Wednesday, April 24

Common Myths in Buying Property in the UK

Since the housing market is one of the most popular investments, it’s understandable that many people are interested in buying property in the UK. Unfortunately, there are a lot of stories out there about what type of property to buy and how much you can spend on your new home.

It is not uncommon to hear people say that the UK housing market is too expensive. This has led many to believe that they are unable to buy property in the UK. However, this is a myth as there are still affordable properties available for purchase.

If you want to be part of the booming real estate industry, here are some common misconceptions about buying property in the UK debunked for you.

  1. Brexit shall cause a crisis in the property market.
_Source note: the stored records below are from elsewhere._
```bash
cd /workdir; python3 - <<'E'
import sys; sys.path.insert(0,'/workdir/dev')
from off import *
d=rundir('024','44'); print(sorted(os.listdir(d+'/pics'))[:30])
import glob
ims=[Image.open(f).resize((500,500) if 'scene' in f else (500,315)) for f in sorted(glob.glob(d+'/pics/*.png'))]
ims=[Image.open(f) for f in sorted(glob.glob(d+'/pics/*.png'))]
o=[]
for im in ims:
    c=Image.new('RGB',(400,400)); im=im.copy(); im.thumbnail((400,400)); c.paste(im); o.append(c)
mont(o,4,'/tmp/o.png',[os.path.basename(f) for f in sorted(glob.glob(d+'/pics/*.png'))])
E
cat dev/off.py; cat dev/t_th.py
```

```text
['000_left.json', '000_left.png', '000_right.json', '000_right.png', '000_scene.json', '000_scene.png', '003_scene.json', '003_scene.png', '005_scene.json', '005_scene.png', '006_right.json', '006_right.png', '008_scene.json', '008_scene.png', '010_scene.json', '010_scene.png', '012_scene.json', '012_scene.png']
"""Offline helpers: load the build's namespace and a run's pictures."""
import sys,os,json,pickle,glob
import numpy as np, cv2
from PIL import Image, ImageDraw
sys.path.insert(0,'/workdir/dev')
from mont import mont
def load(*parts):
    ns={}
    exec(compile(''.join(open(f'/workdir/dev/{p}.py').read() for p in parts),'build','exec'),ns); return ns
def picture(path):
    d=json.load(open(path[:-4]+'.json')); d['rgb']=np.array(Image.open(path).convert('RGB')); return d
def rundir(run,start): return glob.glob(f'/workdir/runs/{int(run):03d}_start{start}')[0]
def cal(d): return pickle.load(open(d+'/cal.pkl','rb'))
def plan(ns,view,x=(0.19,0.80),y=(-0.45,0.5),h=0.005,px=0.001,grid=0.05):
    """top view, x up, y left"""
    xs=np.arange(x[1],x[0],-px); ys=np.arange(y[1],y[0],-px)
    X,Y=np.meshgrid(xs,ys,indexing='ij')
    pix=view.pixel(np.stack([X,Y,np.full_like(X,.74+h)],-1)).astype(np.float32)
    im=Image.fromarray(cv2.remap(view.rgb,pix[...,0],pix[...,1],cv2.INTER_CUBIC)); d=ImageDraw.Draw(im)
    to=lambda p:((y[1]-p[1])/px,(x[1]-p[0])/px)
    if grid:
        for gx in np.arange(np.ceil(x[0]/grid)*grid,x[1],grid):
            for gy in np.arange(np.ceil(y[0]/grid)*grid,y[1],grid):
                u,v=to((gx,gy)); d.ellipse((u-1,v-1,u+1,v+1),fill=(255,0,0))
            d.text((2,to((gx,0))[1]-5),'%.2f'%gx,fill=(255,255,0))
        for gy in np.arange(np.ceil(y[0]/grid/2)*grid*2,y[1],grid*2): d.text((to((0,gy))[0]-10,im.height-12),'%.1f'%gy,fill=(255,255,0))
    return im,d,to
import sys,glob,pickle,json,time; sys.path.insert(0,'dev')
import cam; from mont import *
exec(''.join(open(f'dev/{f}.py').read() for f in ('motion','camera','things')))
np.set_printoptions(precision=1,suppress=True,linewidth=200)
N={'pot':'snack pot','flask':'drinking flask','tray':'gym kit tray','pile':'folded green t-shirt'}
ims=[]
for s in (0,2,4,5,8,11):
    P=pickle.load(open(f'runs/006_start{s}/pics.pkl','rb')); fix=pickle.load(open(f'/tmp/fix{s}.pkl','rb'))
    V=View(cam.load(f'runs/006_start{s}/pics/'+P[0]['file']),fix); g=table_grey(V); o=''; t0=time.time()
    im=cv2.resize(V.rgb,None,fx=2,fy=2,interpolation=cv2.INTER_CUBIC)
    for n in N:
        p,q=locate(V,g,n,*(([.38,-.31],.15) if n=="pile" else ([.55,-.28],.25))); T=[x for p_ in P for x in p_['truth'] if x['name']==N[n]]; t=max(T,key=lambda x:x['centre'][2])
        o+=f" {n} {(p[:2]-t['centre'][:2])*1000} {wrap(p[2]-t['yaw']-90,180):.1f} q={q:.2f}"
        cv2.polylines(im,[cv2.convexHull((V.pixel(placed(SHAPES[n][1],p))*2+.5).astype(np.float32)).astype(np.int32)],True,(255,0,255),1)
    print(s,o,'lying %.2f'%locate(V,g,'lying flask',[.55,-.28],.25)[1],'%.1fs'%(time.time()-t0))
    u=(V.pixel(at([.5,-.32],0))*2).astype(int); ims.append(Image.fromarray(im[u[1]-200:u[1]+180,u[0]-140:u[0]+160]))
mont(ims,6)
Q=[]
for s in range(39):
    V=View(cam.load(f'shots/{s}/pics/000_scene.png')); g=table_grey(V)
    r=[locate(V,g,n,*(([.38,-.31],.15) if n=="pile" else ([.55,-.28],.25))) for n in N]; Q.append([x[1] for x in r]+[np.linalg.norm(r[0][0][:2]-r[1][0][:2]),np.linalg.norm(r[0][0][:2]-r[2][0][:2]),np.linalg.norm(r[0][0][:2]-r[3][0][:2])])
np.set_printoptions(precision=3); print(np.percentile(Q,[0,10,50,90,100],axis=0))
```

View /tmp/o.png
This is totally false. The UK housing market has been on a roller coaster ride for the last few years, with house prices skyrocketing in certain regions while others see decreases. What actually took effect across Great Britain is that London became so inflated compared to its surrounding areas due to an increase of wages being less than what people could afford or were offered when renting apartments there – thus pushing them outwards towards cheaper places like Slough and Bracknell which are located just outside this capital city backwater known as “the Home Counties”.

As always happens whenever there’s unrest within society; buyers switch their attention from one type (who can’t get anything decent) over another because everyone wants stability during difficult times.

  1. Foreigners cannot get a mortgage in UK properties.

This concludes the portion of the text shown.